Novella a Day in May 2026 – No.16

Halfway through NADIM 2026! I’m frankly amazed, having only really decided to go ahead on 30 April. I’m still not sure I’ll finish as I’ve home renovations this week and two very busy work weeks coming up, but honestly I’m taking the halfway point as a win in itself!

The Faber Editions series seem to choose their titles impeccably, and Emily Holmes Coleman’s only novel, A Shutter of Snow (1930) is another powerful, haunting choice. (Or good book to take a snooze next to, according to my cat.)

Emily Holmes Coleman drew on her own experience to detail Marthe Gail’s post-partum psychosis, from when she is admitted to a residential mental health unit up until she feels well enough to return home again. It is a disorienting, visceral narrative that places the reader alongside Marthe as she struggles with reality in a setting where avoiding it seems an entirely reasonable thing to do.

Marthe’s admission to the ward is told in a confusion of images, jumbled sentences which jump rapidly between subject and object, baffling yet also evoking perfectly the despair and violence of her arrival.
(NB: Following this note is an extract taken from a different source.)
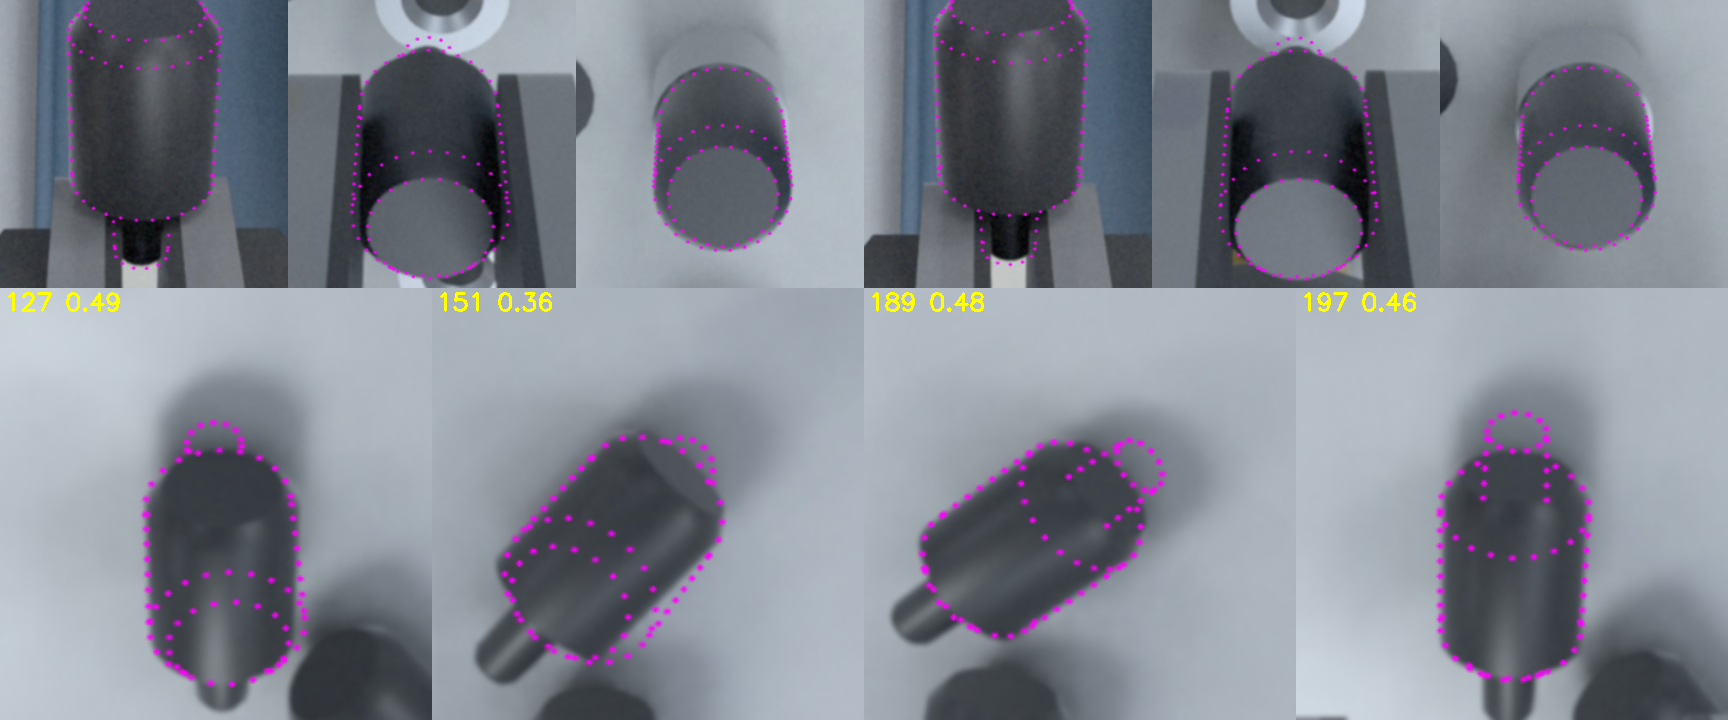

“The keys jangled from the waists of the nurses. They rattled like silver dish pans and swung chanting high like death songs. They were brittle and ice cold and had faces of stagnant riders from the snow. They were proud, and deliciously ate their indifference.”

At some point in that passage I think the ‘they’ subject changes from the keys to the nurses, but Marthe is so completely displaced it is by no means certain.

Telling the story from Marthe’s point of view but in the third person – occasionally first person –  brilliantly conveys her rapidly shifting perspectives and slight detachment from what is happening. Trying to keep up with her means the reader struggles to keep track and maintain a viewpoint, just as Marthe does.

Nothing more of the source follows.